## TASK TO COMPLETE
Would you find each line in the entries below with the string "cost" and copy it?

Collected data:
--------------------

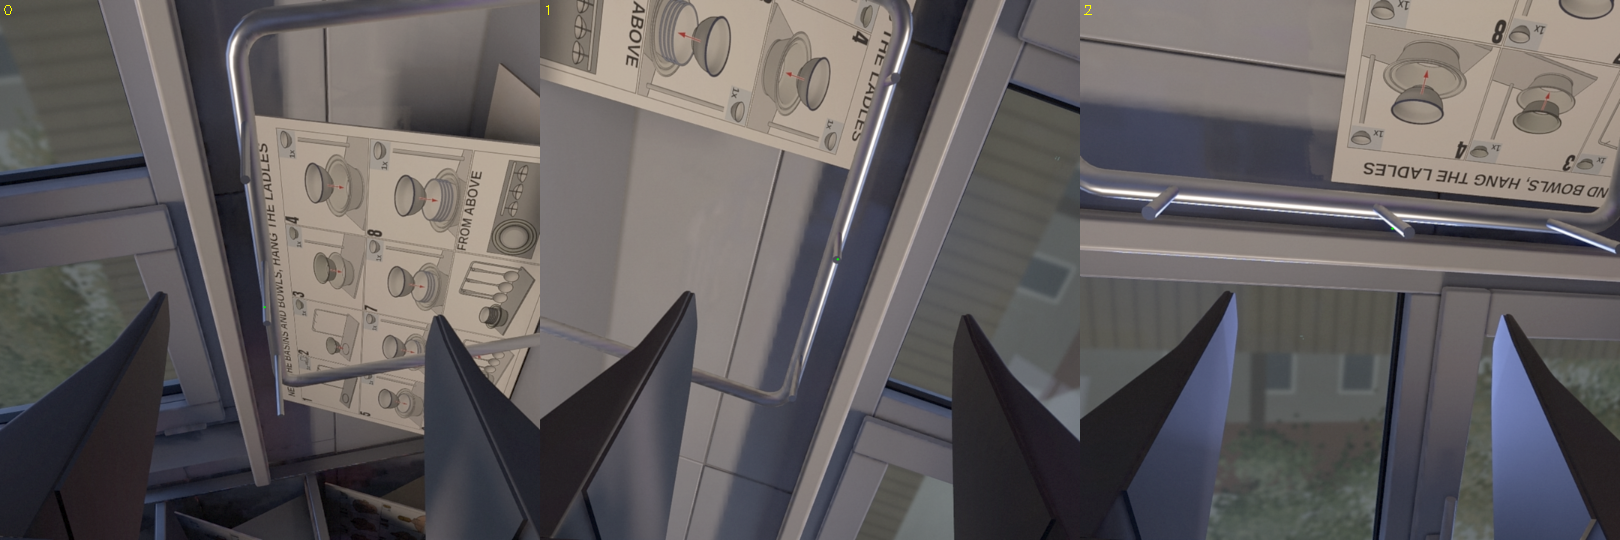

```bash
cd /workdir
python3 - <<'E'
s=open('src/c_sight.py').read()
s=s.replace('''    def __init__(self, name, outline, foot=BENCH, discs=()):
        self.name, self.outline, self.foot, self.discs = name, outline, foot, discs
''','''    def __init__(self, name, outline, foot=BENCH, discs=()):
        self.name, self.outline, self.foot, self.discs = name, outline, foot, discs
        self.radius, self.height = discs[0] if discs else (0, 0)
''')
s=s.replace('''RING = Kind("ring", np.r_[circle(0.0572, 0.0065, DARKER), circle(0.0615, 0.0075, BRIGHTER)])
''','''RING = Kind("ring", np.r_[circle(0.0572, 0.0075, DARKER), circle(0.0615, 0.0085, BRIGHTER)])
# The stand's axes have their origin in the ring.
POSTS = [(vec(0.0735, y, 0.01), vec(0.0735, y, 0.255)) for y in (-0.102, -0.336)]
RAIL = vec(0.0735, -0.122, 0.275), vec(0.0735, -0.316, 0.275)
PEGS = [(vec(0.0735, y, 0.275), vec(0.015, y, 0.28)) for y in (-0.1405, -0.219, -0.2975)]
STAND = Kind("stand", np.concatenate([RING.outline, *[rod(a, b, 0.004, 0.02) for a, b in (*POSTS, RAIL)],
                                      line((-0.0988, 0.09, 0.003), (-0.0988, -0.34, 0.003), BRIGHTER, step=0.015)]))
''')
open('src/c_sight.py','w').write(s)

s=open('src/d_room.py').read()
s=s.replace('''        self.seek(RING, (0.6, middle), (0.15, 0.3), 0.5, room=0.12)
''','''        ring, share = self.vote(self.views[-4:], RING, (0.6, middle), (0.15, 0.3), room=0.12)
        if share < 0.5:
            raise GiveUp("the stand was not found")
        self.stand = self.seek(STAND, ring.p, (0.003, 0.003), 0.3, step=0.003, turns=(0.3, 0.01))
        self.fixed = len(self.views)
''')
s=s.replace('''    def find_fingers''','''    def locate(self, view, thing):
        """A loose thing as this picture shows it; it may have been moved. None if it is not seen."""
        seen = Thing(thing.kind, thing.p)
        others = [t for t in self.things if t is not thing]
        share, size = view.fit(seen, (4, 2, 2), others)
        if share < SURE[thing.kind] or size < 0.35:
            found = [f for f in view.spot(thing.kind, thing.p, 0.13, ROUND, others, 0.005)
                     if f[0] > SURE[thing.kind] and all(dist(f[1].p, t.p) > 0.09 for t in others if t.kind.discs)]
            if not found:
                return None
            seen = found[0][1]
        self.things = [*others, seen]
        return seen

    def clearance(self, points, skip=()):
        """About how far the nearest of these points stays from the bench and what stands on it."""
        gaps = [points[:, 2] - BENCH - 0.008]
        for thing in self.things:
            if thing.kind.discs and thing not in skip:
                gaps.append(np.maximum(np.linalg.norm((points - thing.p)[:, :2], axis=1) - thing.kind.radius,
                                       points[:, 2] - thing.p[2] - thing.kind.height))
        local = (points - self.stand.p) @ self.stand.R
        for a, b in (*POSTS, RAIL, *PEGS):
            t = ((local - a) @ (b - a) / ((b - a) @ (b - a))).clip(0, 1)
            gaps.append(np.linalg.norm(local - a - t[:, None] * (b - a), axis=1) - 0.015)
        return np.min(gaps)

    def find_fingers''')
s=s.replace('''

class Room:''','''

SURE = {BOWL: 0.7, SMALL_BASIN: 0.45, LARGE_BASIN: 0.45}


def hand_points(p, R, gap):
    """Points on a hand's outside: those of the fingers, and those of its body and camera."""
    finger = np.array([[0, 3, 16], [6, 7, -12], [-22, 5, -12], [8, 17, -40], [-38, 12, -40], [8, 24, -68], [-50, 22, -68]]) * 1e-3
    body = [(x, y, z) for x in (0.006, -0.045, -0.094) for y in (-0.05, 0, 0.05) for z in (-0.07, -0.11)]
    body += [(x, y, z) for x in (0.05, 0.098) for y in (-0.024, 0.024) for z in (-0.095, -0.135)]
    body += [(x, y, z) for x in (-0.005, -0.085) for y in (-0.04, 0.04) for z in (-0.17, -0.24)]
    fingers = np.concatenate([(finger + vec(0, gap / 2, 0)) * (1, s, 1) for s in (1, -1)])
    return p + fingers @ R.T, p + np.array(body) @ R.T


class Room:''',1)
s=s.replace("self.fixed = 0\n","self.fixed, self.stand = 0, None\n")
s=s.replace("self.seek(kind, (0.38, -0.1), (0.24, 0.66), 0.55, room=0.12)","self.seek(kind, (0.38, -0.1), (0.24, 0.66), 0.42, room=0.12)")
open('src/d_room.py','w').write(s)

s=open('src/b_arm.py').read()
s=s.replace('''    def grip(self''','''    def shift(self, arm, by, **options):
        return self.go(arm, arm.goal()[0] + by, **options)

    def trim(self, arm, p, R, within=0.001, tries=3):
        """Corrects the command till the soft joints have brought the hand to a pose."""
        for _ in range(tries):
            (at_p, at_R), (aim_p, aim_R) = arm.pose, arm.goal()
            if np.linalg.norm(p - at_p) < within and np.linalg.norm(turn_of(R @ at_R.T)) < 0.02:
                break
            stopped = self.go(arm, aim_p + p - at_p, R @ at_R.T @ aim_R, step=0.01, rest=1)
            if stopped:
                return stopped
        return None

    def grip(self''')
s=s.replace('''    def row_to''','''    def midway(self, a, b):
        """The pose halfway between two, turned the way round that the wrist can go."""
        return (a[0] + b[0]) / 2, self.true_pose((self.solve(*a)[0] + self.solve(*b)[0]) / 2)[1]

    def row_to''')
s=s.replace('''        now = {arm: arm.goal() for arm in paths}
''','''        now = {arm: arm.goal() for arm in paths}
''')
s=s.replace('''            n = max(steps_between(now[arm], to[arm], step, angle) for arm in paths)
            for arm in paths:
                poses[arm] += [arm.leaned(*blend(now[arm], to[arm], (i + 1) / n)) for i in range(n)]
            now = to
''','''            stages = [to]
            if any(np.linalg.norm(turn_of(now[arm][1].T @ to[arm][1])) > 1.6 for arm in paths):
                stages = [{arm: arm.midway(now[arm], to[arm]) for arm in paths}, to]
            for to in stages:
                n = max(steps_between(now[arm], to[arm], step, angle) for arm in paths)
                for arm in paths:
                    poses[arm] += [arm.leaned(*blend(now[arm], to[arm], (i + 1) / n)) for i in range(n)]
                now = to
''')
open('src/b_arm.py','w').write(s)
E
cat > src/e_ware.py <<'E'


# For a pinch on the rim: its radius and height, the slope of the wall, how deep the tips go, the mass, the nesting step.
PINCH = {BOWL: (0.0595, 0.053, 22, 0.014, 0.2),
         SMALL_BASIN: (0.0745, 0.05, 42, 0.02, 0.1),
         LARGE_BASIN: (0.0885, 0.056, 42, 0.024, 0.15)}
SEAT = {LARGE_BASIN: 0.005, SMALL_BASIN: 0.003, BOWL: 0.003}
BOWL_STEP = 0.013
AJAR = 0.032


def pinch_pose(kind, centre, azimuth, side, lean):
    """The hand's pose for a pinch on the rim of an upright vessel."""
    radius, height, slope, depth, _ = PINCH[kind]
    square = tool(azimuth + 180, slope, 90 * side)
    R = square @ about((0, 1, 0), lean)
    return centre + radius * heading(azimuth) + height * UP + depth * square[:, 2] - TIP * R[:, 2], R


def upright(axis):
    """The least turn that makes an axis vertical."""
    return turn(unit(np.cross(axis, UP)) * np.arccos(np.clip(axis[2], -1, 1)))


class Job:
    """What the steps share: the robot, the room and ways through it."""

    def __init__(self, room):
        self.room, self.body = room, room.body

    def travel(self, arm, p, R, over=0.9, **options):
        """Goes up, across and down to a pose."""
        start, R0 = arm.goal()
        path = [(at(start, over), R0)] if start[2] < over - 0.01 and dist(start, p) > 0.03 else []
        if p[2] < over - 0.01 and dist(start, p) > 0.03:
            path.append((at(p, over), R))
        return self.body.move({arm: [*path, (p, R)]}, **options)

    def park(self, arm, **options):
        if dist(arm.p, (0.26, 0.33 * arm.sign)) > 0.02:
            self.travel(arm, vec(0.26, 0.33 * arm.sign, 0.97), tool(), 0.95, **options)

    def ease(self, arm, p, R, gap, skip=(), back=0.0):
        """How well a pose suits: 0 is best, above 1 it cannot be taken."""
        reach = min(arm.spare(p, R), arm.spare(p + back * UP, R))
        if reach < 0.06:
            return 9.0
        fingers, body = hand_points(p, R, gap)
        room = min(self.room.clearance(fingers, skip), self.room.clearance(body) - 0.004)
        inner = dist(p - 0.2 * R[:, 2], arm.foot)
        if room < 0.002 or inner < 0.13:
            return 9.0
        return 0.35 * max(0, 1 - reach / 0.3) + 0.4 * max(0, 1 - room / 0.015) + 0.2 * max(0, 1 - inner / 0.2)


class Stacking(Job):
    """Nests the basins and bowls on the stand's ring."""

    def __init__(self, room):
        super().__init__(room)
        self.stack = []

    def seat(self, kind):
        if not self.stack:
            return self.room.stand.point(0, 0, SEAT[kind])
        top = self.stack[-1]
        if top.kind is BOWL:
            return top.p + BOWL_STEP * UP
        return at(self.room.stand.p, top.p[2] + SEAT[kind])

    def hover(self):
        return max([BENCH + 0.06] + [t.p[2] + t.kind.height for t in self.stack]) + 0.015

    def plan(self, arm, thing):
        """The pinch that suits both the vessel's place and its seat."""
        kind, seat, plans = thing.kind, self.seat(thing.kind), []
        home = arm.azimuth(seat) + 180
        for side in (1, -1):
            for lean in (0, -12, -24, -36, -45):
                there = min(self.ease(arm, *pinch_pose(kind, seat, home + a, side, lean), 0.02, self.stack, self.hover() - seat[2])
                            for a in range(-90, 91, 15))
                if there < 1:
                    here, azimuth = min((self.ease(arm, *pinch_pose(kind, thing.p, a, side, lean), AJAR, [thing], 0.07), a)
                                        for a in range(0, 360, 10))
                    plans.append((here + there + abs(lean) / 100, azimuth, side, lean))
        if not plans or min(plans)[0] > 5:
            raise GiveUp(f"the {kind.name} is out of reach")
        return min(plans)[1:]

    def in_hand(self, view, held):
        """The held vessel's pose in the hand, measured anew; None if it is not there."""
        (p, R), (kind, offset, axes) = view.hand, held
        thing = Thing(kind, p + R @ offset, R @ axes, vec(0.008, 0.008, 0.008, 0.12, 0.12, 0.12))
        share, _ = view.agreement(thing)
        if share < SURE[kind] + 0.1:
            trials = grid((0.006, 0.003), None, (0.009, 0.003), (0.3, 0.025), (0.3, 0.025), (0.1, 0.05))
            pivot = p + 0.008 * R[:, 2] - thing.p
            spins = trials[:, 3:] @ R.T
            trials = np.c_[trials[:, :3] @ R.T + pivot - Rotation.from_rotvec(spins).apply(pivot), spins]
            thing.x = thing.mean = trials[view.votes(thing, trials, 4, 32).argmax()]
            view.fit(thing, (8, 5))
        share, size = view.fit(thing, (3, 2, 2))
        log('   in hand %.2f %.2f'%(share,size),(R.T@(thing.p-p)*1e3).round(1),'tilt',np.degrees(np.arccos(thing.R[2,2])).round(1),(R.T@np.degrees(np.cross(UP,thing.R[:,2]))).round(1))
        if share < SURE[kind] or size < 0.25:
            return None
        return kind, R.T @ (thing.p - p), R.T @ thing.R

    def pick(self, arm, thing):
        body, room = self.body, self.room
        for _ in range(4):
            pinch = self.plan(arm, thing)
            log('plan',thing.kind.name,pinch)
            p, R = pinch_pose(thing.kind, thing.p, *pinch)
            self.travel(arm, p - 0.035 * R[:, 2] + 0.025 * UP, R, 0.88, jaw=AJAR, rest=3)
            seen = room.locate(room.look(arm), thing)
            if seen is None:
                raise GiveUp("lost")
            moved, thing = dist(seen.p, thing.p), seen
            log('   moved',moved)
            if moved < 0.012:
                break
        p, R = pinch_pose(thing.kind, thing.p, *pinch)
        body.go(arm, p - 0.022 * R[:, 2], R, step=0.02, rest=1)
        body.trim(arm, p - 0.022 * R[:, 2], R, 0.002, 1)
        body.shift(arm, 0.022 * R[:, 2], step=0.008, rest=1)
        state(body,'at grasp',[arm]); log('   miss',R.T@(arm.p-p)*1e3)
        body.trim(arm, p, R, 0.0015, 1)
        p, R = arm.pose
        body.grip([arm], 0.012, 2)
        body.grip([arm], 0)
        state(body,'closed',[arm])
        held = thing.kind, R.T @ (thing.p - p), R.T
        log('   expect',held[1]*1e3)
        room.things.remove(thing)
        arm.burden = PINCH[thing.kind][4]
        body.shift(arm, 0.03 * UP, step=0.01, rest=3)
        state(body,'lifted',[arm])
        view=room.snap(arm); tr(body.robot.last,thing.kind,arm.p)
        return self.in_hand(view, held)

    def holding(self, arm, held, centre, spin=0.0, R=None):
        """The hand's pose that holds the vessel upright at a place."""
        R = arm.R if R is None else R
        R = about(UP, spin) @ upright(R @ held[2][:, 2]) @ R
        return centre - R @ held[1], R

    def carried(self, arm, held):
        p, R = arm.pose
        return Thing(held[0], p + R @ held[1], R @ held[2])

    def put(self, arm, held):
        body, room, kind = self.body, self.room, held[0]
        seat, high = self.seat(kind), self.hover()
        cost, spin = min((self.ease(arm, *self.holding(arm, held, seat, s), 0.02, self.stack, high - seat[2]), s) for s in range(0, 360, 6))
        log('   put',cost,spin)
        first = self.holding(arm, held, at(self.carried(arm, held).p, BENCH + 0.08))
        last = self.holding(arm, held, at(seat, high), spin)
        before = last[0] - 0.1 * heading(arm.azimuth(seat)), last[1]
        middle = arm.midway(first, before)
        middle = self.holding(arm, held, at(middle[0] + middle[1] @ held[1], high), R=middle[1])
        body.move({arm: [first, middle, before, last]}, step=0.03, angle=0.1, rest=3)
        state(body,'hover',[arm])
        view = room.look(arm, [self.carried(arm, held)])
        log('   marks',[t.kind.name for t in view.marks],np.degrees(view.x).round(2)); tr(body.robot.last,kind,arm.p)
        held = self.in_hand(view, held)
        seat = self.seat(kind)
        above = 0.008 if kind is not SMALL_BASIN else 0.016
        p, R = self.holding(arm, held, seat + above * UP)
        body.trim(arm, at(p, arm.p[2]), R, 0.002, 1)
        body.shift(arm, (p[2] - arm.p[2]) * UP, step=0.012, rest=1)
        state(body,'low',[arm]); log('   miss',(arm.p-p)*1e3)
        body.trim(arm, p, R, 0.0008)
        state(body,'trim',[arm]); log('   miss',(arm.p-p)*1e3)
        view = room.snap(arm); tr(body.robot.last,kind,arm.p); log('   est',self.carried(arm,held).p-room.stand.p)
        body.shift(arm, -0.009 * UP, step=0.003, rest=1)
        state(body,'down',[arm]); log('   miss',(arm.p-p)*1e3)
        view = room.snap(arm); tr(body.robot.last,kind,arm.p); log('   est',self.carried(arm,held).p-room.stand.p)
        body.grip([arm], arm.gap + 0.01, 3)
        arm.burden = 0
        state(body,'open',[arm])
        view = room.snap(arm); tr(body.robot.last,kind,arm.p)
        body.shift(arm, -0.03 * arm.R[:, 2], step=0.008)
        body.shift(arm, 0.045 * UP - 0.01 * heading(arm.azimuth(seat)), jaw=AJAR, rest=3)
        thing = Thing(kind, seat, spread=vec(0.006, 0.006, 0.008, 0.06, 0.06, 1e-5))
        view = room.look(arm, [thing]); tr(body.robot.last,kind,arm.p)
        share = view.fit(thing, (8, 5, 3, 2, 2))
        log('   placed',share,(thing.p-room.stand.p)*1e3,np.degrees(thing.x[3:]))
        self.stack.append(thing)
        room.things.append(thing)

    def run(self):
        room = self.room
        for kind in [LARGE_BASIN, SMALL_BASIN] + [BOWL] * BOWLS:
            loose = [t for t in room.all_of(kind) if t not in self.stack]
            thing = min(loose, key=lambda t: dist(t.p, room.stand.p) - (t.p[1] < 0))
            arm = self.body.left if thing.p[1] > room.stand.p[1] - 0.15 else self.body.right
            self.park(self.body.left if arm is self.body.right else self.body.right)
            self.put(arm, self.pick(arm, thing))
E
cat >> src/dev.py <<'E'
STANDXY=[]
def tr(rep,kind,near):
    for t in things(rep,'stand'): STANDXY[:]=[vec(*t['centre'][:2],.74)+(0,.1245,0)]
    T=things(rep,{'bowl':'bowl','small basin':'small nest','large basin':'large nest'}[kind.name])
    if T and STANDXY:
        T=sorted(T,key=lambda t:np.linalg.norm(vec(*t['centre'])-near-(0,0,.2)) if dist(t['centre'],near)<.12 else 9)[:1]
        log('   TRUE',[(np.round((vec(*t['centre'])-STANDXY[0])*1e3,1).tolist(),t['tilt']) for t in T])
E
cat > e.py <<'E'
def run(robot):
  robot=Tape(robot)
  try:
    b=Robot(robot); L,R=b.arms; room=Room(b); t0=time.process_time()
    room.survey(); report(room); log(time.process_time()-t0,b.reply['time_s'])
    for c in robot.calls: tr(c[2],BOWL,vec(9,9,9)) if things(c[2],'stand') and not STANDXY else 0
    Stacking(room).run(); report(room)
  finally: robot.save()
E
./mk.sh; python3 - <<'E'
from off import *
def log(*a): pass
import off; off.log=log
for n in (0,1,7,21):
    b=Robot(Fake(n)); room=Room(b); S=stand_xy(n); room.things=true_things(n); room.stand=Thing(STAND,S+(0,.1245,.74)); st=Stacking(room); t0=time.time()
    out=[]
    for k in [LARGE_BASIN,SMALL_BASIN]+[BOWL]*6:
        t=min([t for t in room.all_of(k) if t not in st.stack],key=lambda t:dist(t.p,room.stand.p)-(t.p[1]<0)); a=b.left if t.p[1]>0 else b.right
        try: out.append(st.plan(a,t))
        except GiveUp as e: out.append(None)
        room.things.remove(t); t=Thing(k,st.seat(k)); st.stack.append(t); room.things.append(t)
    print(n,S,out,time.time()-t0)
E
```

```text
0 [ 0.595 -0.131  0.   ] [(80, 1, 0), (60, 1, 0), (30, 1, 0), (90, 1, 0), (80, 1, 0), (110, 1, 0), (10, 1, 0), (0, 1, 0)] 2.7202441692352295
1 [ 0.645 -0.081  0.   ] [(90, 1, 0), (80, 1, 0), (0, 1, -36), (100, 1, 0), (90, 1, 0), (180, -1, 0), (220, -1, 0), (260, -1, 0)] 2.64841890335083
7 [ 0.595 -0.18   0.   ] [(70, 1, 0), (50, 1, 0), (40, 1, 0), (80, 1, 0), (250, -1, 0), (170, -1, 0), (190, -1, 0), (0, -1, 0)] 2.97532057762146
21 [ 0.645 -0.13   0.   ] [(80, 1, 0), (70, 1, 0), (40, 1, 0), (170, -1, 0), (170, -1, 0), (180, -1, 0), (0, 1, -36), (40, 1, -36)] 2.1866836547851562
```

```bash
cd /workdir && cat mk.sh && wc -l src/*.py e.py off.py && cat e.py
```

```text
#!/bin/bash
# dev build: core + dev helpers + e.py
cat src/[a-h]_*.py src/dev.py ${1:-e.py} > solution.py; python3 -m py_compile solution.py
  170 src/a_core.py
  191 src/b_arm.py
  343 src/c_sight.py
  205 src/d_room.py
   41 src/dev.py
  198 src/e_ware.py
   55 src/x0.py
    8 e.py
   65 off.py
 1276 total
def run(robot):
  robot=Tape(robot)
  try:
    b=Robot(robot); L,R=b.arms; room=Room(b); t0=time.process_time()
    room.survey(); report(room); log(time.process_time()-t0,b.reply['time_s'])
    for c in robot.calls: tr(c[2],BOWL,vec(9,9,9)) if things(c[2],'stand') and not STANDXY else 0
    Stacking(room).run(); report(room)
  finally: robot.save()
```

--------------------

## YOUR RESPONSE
        cost, spin = min((self.ease(arm, *self.holding(arm, held, seat, s), 0.02, self.stack, high - seat[2]), s) for s in range(0, 360, 6))
        log('   put',cost,spin)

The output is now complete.